Issue CLOSE-FILE-OPENED-WITH-SUPERSEDE
Issue: CLOSE-FILE-OPENED-WITH-SUPERSEDE

Forum: Editorial

References: CLOSE, OPEN

Category: CLARIFICATION/CHANGE

Edit history: 2004-07-20, Version 1 by Bruno Haible

Status: For CLiki consideration

Problem Description:

Clarify the behaviour of CLOSE when :abort is T and an old file is being superseded: OPEN implies that an implementation is allowed to have already deleted the old file, whereas CLOSE does not allow this.

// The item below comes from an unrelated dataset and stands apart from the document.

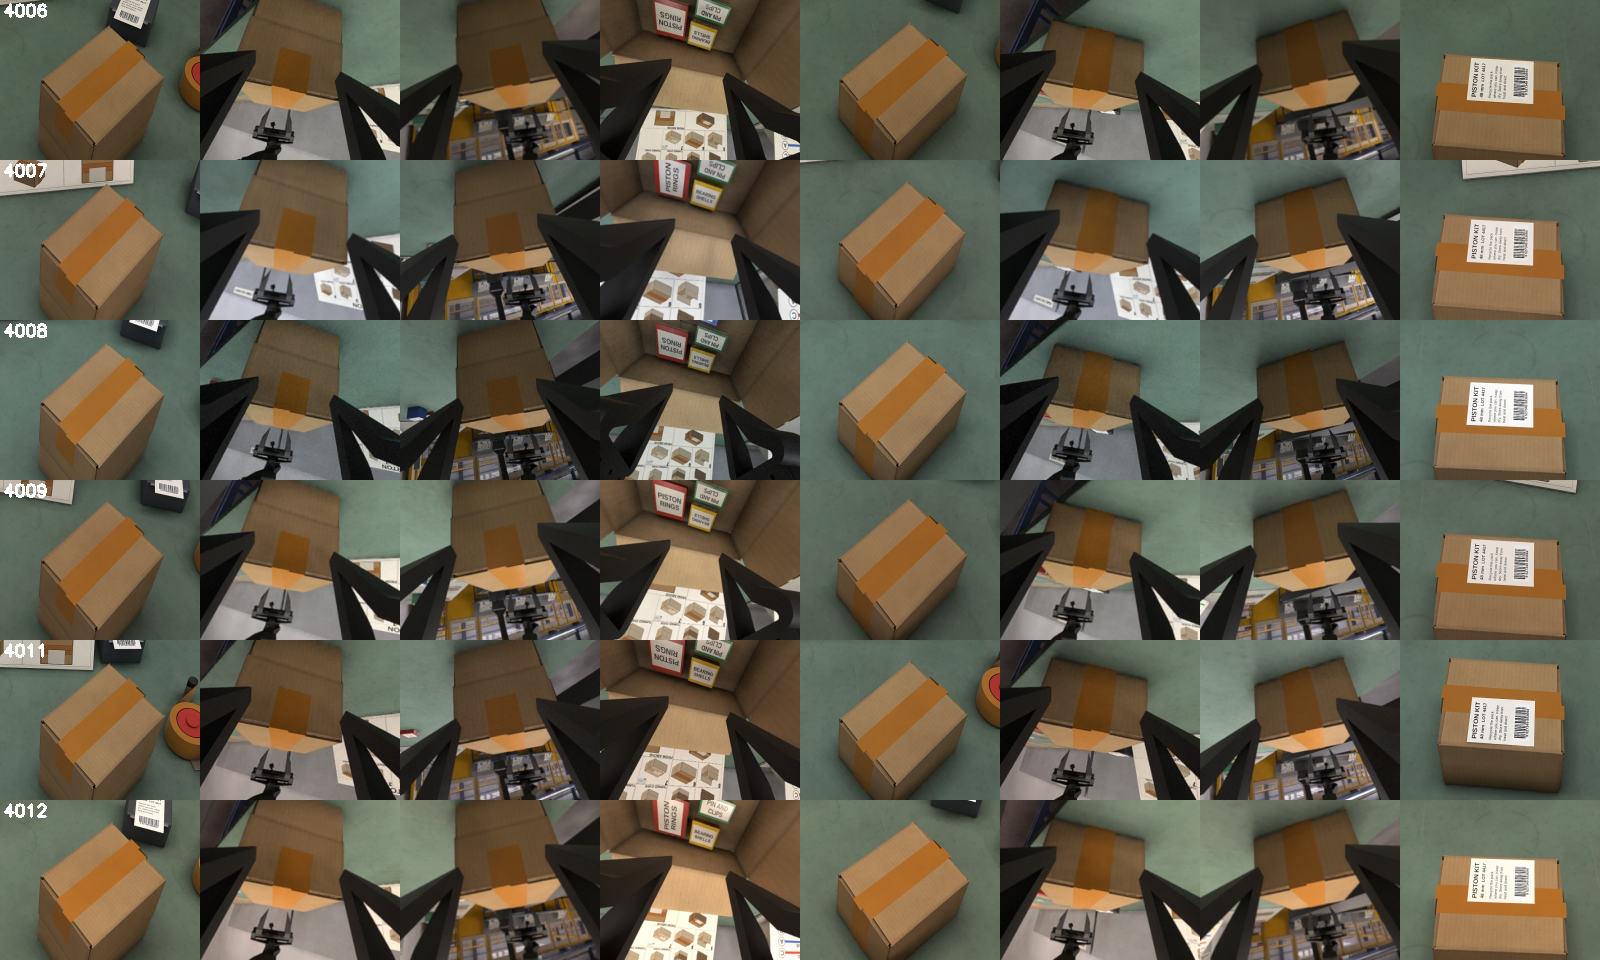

Proposal (CLOSE-FILE-OPENED-WITH-SUPERSEDE:ALLOW):

In the description of CLOSE, add "if possible" before "the file is deleted and any previously existing file is not superseded."

Test case:

Rationale:

The description of the IF-EXISTS modes was written with a more complex filesystem than Unix in mind (1. versions and 2. the distinction between delete and expunge). So any mapping to Unix filesystems must necessarily do some simplifications. It is good that ANSI CL leaves the precise mapping up to the implementation. The description of OPEN's :SUPERSEDE already says "If possible".

Current practice:

CLISP implements :SUPERSEDE in a way that doesn't make a backup, therefore (close stream :abort t) cannot recover the data. SBCL works similarly.

Cost to Implementors:

None.

Cost to Users:

None. Programs who want a backup strategy need to use :IF-EXISTS :RENAME, not :SUPERSEDE anyway.

Cost of Non-Adoption:

Some implementations might implement a backup strategy for :SUPERSEDE, thus slowing down disk I/O in an unnecessary way.

Benefits:

Clarity. Avoiding unnecessary inefficiency.

Aesthetics:

Discussion:
  • Bruno Haible supports ALLOW.
  • Nikodemus Siivola supports ALLOW, and notes that :RENAME-AND-DELETE seems to provide for the :ABORT T recovery perfectly. :RENAME is of dubious utility, however, as there is not portable way to find out the new name.